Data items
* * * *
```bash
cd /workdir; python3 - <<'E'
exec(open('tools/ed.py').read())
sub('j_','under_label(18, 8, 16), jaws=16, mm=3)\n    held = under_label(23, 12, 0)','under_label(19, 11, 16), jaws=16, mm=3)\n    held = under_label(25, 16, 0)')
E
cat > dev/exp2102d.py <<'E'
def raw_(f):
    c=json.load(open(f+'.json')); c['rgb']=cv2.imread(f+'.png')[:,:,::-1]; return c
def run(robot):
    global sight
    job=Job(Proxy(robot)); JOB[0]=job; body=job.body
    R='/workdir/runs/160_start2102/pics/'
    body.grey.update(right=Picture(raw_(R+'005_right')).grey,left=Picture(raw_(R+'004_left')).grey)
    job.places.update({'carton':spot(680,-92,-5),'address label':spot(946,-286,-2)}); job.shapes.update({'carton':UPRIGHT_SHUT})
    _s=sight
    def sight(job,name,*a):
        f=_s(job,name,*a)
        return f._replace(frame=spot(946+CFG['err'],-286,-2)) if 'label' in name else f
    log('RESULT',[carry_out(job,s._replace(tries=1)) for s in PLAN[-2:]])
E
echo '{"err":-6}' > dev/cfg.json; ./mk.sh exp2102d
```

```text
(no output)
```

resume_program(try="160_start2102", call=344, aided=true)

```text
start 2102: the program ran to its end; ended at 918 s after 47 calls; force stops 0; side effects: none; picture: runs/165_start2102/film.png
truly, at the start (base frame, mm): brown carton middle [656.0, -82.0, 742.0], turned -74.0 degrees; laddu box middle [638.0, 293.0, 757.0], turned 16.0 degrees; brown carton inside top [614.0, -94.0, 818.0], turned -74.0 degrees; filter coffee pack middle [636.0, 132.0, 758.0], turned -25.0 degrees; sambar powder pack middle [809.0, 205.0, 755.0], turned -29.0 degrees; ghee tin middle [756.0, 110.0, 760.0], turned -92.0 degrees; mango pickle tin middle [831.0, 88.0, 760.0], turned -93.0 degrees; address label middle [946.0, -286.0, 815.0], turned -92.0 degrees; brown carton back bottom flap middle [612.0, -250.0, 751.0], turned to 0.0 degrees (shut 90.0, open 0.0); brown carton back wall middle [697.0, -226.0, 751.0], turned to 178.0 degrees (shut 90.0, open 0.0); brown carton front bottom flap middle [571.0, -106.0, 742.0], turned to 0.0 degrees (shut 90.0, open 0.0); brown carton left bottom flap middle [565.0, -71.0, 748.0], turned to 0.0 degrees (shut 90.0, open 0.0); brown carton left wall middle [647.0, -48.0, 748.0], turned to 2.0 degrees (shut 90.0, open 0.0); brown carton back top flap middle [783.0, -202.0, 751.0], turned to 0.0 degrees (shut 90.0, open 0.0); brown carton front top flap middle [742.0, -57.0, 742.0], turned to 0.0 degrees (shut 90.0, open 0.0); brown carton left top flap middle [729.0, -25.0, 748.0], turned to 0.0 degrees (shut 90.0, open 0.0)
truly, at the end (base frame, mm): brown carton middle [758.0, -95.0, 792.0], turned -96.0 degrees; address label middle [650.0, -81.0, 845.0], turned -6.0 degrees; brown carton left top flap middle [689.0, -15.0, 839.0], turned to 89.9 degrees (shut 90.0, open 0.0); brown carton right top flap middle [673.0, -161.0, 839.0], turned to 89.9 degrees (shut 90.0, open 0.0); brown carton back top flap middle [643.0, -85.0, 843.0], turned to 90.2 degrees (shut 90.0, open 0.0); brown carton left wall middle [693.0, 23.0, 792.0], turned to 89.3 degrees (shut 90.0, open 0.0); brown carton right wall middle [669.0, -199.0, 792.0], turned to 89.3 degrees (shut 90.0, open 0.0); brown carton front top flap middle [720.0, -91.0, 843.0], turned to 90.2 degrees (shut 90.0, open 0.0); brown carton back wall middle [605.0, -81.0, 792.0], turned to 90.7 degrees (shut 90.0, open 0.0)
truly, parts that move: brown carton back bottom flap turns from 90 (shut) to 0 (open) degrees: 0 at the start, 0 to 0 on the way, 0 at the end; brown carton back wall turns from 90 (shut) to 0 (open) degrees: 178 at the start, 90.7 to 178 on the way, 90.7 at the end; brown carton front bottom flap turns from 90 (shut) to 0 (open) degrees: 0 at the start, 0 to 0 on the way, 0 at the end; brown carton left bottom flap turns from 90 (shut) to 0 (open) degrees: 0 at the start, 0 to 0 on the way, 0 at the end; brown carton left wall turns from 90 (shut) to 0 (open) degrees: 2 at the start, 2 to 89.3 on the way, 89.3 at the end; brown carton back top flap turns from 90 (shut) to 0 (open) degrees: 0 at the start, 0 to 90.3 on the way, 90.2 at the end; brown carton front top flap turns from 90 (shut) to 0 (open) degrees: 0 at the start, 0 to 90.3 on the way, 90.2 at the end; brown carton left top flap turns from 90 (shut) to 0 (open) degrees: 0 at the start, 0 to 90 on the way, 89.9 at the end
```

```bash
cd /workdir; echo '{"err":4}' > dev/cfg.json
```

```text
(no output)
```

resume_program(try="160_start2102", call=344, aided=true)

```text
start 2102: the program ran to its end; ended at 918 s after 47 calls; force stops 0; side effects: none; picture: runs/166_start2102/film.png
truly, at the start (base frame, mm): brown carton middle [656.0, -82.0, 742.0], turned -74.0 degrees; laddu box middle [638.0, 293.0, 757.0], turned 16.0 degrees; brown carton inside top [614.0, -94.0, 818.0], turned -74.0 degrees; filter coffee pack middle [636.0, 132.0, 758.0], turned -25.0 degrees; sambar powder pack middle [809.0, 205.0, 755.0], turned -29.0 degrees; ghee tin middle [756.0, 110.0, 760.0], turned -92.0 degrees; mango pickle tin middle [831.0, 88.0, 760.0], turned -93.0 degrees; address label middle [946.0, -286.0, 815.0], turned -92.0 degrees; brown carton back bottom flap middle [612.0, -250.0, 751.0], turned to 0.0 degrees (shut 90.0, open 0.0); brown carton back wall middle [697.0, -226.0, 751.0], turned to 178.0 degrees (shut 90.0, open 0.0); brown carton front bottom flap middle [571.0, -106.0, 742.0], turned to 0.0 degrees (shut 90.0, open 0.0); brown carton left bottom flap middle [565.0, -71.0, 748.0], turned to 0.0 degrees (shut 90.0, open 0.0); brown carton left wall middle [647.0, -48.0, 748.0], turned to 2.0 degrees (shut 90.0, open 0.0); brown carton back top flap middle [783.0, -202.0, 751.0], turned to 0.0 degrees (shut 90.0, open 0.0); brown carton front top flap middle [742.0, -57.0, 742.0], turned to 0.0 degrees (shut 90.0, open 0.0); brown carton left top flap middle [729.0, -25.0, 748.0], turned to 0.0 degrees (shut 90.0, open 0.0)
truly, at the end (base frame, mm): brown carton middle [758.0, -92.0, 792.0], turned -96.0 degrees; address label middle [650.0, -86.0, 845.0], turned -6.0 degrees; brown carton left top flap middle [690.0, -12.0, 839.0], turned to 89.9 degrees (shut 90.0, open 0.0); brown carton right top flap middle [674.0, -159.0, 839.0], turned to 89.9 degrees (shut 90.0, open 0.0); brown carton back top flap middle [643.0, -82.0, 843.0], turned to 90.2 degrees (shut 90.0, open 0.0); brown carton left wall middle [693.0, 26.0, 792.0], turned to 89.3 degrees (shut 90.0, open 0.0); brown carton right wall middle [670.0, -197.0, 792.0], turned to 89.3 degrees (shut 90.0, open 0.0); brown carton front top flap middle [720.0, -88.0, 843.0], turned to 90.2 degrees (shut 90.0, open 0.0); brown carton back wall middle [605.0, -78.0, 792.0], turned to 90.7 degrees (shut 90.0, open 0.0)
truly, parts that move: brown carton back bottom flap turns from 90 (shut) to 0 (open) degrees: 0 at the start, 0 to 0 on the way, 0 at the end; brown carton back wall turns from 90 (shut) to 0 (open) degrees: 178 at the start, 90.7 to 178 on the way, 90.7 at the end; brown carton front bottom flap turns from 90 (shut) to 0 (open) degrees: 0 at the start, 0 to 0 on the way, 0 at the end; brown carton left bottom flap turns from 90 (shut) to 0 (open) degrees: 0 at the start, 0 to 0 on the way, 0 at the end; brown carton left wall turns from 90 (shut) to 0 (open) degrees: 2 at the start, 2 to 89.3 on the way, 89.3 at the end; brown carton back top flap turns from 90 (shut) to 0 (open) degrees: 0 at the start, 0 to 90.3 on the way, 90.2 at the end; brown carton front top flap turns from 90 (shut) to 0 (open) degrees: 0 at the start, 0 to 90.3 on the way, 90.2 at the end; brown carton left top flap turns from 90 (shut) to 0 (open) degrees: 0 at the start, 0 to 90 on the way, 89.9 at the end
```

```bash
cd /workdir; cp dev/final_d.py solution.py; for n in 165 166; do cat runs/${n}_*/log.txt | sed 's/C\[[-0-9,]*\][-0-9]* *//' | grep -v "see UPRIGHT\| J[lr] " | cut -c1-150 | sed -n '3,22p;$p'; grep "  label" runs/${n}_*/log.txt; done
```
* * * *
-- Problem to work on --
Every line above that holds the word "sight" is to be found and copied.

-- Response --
    global sight
    _s=sight
    def sight(job,name,*a):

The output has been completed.